La Samp e la notte dei rubinetti

«1999 - Sempre in ottobre, due ore di guerriglia intorno allo stadio Marassi alla fine di una partita di Coppa Italia tra Sampdoria e Bologna, con lanci di lacrimogeni, danni a mezzi pubblici e privati, incendi di cassonetti. Bollettino: un tifoso ferito alla testa e diversi agenti di polizia e carabinieri contusi». È quanto riporta il «Romanzo nero del calcio italiano» a proposito di quella che gli sportivi genovesi, non solo i sampdoriani, ricordano come la «notte dei rubinetti».
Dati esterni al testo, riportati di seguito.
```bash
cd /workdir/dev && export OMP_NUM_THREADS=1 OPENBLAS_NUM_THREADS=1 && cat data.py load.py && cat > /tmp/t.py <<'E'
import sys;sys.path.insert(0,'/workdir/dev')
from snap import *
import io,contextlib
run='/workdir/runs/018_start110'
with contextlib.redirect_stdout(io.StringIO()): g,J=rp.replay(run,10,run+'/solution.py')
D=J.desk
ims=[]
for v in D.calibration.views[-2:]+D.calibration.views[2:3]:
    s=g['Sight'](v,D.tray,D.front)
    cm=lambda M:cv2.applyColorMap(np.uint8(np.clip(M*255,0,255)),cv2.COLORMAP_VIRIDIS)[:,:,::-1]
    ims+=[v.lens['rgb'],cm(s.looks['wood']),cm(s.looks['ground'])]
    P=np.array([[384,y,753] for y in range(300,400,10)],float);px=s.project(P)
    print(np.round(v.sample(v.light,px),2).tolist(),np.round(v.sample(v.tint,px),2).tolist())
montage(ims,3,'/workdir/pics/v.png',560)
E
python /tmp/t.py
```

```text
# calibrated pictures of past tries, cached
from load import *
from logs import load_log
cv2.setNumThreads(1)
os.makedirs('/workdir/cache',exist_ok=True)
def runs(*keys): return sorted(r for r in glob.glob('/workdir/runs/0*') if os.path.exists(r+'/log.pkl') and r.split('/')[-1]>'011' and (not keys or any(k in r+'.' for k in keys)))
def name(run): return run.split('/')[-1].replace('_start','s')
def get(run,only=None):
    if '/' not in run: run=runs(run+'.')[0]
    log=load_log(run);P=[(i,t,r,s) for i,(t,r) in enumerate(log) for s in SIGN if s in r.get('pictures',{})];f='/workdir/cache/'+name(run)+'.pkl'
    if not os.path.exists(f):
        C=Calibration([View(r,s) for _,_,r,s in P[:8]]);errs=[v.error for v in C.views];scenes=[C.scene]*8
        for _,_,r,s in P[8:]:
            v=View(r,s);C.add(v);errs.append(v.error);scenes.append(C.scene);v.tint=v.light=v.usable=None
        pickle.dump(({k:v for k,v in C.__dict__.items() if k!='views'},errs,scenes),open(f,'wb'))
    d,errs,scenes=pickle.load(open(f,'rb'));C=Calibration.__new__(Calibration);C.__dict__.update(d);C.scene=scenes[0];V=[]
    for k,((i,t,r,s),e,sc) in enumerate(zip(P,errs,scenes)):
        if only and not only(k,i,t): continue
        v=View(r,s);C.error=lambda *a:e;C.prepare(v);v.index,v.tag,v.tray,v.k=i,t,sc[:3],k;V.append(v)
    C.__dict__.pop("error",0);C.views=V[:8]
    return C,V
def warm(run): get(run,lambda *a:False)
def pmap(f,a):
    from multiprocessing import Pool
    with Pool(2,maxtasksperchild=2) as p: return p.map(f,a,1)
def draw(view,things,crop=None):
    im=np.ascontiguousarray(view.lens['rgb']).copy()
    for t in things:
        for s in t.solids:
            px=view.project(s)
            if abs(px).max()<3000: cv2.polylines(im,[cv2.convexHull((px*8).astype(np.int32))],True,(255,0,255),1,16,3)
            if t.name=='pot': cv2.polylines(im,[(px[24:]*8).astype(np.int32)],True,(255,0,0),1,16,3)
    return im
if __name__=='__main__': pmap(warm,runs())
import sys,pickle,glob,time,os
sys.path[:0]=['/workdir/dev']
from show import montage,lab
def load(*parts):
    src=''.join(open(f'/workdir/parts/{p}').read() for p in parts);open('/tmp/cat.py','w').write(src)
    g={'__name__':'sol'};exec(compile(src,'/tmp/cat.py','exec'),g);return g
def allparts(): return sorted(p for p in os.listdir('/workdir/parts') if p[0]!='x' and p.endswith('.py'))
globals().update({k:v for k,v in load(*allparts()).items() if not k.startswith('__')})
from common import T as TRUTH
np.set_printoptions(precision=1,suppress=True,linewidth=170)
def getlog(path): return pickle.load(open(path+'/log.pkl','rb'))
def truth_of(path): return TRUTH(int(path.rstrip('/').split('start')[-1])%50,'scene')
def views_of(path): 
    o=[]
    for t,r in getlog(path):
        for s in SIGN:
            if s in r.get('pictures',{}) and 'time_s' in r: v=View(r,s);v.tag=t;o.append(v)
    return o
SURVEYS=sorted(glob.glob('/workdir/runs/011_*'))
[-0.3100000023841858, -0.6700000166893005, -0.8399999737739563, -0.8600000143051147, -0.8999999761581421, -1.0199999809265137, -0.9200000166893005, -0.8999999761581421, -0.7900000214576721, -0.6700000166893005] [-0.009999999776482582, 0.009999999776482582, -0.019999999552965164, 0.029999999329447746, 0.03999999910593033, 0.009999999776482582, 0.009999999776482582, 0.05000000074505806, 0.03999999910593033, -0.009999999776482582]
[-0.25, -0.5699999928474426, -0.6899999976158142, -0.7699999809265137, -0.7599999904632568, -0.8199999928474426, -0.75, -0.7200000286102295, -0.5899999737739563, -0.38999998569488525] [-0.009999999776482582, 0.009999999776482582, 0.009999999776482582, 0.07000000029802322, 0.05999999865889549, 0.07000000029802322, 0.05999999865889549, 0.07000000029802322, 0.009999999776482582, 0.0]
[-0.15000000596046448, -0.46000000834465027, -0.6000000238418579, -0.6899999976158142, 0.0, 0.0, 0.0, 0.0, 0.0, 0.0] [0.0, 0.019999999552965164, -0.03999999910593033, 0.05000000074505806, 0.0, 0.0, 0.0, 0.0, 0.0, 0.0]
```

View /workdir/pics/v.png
Sono in programma i sedicesimi di finale della Coppa Italia. L’andata si gioca a Genova il 12 ottobre. Per i blucerchiati è una sorta di rivincita su quel Bologna che pochi mesi prima l’aveva condannata alla retrocessione vincendo in casa, alla penultima di campionato una partita per i rossoblù inutile. I tifosi avrebbero voluto che gli emiliani si lasciassero battere, che Ingesson non calciasse in porta un rigore contestato assegnato dall’arbitro Trentalange. Insomma, non è una partita di Coppa Italia. E il passato prossimo conta più di quello remoto, l’odio per Gianluca Pagliuca, portiere del Bologna è più forte dell’amore e della gratitudine verso il «numero uno» dello scudetto. Non è una partita qualsiasi, e non solo per la Samp. Anche il mondo del calcio, italiano e internazionale, è tutto concentrato su Marassi. In mondovisione va in scena per la prima volta l’esperimento, subito abortito, del doppio arbitro in campo. Un dettaglio per la Gradinata Sud. Che al rientro delle squadre dopo l’intervallo, aspetta che Pagliuca si avvicini per difendere la porta più vicina al cuore del tifo blucerchiato. Per la cronaca, il Bologna è in vantaggio 1-0 con un altro gol di Andersson.
Lo stile Samp imposto da Paolo Mantovani viene seppellito nello stesso album dei ricordi di Pagliuca. Perché sul portiere piove di tutto. Un lancio fitto di arance e bottigliette gli impedisce di prendere posto in campo. Gli arbitri sono costretti a non fischiare l’inizio del secondo tempo. I giocatori della Samp provano a calmare i tifosi e dopo 15 minuti si riparte. La tregua dura qualche secondo. Perché finite le scorte di arance, i tifosi trovano nuove munizioni e fanno volare in campo anche i rubinetti recuperati nei bagni, completamente devastati, dello stadio. La partita finisce lì. 2-0 a tavolino, sei giornate di squalifica al campo. Poi la guerriglia fuori dello stadio. Tutto in mondovisione.